Category: Arts and Entertainment
Asked by: mosquitoblinker-ga
List Price: $30.00
Posted: 31 Oct 2005 13:03 PST
Expires: 30 Nov 2005 13:03 PST
Question ID: 587165
I read that the ?fair youth? of Shakespeare's sonnets was an Earl.
Where can I find out more about this?
Answer  
Subject: Re: Shakespeare's "fair youth"
Answered By: pinkfreud-ga on 31 Oct 2005 14:19 PST
Rated:5 out of 5 stars
 
There have been many speculations about the identity of the "fair
youth" of Shakespeare's sonnets. One of the individuals most often
mentioned (and my own choice as the most likely candidate) is Henry
Wriothesley, third Earl of Southampton.

Another possibility is that the "fair youth" is William Herbert, third
Earl of Pembroke. More commonly, however, he is identified as "Mr
W.H.", while the "fair youth" is thought to be a different individual
(usually, as mentioned above, the Earl of Southampton).

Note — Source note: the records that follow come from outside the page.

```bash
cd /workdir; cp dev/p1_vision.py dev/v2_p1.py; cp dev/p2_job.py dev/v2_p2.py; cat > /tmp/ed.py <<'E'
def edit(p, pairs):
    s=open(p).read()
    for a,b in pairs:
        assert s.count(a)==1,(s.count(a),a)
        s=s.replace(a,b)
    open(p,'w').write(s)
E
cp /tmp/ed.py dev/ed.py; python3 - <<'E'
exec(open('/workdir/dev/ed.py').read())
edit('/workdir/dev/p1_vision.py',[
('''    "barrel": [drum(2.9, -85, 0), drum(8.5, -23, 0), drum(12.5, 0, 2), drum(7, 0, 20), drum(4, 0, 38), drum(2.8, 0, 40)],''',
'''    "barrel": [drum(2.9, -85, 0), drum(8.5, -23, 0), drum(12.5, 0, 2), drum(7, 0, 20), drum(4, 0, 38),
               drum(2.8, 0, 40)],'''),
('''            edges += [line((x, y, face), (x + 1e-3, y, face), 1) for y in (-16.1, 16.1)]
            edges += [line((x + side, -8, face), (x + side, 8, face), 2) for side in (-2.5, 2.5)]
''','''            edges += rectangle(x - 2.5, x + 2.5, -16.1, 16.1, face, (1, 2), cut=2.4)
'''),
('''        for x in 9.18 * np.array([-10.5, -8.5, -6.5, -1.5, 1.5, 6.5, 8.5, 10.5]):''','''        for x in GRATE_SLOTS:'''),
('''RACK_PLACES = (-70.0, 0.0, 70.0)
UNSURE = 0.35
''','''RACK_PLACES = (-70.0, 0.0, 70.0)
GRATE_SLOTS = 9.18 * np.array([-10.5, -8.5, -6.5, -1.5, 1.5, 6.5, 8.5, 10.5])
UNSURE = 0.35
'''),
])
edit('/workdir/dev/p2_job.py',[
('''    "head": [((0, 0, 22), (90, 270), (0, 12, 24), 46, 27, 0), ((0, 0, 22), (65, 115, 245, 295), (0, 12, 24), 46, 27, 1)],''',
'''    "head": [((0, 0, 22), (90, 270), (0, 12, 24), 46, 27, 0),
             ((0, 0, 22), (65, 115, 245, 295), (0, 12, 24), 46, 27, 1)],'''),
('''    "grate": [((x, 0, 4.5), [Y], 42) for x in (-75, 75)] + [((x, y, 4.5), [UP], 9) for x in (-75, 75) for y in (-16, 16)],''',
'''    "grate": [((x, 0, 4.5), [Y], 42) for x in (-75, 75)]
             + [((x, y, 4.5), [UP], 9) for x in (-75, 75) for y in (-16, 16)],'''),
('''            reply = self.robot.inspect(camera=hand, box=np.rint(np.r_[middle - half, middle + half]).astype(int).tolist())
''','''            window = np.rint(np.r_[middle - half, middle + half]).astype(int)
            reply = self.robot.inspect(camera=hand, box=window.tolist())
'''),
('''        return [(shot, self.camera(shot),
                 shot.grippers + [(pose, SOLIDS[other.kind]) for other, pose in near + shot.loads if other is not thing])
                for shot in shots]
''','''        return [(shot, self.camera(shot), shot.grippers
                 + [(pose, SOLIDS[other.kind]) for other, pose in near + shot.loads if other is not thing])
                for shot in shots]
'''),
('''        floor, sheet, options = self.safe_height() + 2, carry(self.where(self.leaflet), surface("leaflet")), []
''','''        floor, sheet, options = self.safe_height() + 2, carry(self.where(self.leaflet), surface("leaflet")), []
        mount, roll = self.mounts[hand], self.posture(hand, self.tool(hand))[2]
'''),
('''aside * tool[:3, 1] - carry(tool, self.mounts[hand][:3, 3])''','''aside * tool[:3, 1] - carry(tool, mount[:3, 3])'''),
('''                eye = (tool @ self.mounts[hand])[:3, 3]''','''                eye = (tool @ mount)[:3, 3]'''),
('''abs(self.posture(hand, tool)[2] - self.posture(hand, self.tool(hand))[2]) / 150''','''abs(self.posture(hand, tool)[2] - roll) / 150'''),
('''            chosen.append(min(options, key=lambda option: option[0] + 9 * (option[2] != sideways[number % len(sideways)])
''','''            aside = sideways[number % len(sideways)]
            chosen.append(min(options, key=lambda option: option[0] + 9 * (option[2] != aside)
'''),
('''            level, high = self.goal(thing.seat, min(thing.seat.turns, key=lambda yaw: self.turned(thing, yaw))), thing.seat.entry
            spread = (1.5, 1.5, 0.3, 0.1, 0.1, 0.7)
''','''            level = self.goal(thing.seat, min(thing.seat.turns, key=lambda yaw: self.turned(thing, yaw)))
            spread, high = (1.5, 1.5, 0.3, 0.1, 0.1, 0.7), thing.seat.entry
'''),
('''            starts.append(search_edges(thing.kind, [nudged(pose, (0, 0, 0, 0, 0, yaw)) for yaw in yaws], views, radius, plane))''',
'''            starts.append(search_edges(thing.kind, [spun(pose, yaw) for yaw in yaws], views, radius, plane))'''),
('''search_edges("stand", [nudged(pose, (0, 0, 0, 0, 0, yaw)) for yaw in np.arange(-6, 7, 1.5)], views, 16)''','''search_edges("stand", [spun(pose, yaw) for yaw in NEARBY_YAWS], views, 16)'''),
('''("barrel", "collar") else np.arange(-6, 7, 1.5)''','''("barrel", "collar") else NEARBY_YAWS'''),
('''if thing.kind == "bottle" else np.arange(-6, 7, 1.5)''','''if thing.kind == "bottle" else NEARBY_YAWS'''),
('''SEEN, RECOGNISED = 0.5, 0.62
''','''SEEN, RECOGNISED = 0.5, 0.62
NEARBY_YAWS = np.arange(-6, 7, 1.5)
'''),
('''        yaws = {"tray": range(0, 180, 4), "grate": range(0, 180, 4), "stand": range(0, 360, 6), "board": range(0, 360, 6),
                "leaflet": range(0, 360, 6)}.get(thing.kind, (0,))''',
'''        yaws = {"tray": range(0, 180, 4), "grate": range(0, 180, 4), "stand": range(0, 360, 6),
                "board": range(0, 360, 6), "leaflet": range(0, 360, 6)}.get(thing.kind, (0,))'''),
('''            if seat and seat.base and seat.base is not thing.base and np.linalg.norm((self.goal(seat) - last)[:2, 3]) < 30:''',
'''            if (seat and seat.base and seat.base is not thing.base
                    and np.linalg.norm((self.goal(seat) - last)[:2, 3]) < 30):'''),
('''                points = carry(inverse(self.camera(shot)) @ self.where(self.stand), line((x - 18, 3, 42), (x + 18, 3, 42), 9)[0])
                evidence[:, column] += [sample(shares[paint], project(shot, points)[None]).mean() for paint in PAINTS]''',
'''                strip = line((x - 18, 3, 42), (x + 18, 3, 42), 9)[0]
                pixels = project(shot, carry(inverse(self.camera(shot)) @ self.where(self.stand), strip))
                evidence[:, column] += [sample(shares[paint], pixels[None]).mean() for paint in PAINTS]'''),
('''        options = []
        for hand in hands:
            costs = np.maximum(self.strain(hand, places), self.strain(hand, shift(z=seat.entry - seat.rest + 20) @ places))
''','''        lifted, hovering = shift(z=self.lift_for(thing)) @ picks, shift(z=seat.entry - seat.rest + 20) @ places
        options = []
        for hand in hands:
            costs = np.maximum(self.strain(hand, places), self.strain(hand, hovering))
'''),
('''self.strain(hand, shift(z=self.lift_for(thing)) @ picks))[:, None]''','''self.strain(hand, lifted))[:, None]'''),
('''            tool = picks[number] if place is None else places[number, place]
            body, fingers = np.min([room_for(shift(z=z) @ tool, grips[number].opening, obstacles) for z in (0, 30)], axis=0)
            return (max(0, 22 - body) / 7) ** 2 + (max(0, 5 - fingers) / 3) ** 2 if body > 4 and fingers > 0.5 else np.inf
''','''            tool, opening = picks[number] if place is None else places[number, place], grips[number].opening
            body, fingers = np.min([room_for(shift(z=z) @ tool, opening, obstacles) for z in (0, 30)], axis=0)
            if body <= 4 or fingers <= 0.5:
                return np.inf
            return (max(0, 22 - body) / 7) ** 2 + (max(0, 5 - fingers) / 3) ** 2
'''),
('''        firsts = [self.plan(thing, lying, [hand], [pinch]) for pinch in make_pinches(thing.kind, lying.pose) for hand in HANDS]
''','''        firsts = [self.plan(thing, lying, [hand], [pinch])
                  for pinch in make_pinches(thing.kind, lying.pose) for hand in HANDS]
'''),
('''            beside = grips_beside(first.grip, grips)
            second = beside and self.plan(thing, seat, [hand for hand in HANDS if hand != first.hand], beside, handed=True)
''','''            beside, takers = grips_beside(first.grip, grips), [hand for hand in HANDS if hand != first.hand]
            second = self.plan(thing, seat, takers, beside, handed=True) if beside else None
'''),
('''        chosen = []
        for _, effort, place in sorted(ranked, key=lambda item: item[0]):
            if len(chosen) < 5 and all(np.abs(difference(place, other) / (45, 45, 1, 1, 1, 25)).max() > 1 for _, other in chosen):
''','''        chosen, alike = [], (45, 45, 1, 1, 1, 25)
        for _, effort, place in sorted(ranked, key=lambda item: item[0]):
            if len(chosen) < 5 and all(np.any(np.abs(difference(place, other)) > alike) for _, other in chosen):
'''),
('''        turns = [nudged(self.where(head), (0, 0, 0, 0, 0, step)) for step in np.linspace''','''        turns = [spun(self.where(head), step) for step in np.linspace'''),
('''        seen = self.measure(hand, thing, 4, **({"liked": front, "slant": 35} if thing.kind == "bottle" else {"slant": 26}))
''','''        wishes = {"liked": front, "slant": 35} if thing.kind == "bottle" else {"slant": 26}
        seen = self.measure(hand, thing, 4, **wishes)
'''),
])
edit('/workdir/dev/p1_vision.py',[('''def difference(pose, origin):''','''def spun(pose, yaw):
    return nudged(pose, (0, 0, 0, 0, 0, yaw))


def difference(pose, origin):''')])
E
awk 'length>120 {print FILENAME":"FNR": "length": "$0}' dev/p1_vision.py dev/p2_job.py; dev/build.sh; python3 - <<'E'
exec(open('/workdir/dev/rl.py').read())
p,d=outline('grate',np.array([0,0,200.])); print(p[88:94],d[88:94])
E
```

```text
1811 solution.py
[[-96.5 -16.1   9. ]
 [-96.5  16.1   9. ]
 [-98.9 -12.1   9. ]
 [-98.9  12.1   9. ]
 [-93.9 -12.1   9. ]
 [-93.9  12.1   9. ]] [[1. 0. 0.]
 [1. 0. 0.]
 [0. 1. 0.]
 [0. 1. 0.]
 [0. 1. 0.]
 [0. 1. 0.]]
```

I've gathered some information for you on this interesting subject.
For reasons of copyright, I am posting brief excerpts here; for more
in-depth information, you can click the link below each excerpt to
read the full text of the article.

"Out of all the candidates put forward for the Fair Youth, the most
convincing has been Henry Wriothesley, the Earl of Southhampton. 
Below is a brief biography:

Henry Wriothesley, Earl of Southampton (1573-1624) Contemporary of
Shakespeare, a patron of the arts to whom Shakespeare dedicated Venus
and Adonis (1593) and The Rape of Lucrece (1594). These two
dedications are the only certain connection between Shakespeare and
Southampton; they were written in the hope of patronage?financial
support?from the young nobleman. The first dedication is an ordinary
approach by a poet seeking backing from someone he does not know well,
but the second reflects considerable friendship between patron and
poet. Unlike any other dedication of the period, it is confident of
the support it seeks and it radiates an air of intimacy. The poet may
have spent some time during the plague years of 1592 to 1594?the
period during which he wrote the poems?at Southampton's estate. An
18th-century account attributed to William Davenant the information
that Southampton had given Shakespeare £1000, and though the amount is
much too large to be believed?perhaps 10 to 20 times Shakespeare's
annual income at the time?there may be a germ of truth to the story.
Some scholars believe that Southampton may be the young man to whom
most of the Sonnets are addressed, or the mysterious 'Mr W. H'. to
whom they are dedicated by the publisher. This cannot be proven, but
that the two men were friends is accepted by most scholars."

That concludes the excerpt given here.